Pereth is quick to point out that A Public Fit’s shows attract audiences from across the political spectrum — at least one generous donor is a conservative — and this, she proposes, is where we begin answering the question about what to do in this chaotic time. “What you’re doing, coming to a play, sitting in a theater with people who don’t think like you, talking — that’s the solution, on a local level.”
As a nonprofit, Nevada Humanities can be somewhat nimble in adapting to these chaotic times. For instance, Barr says, they’re having success with nature walks based on its Sagebrush to Sandstone workbook, as participants stroll through the desert, read poetry, paint landscapes, engage in creative reflection. “People are really excited,” she says. “We need the tools of the humanities in order to make healthy decisions. This is a humanities moment.”

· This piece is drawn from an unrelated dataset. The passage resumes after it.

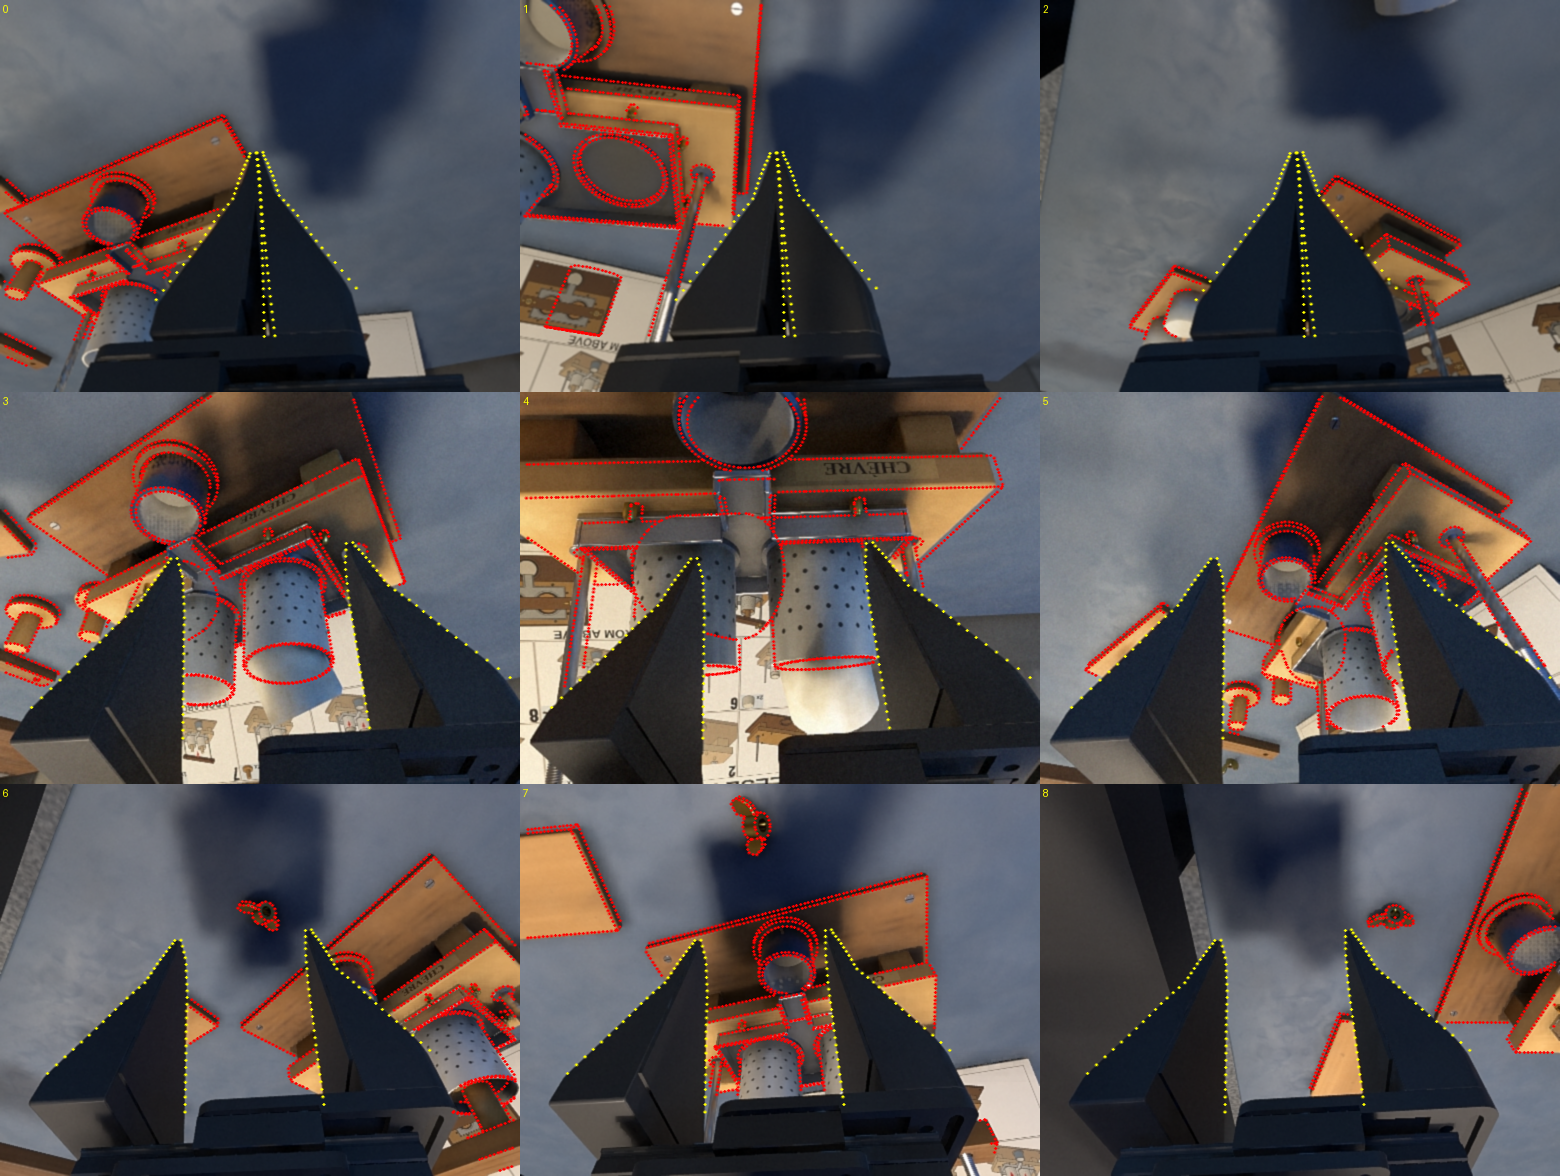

A similar head-on ethos is in play at the Barrick, where “our upcoming exhibitions are in response to the anxieties we have perceived (and felt ourselves),” Kerlin writes: the group show Actions for the Earth: Art, Care & Ecology, for one, as well as works by artist Amy Elkins titled Mourning Songs of Salt and Silt. (Both open February 20.) It’s not a coincidence that these exhibits deal with grief, solace, care, even in an atmosphere where universities are under federal scrutiny for just these sorts of, in the words of so many federal grant cancellations, “unaligned priorities.”
“We have continued to do what we do here despite what is happening,” Kerlin writes. “Business as usual, but with a lot more anxiety.”
Full disclosure: The author participated in last year’s Reno Literary Crawl and helped assemble the Sagebrush to Sandstone workbook for Nevada Humanities.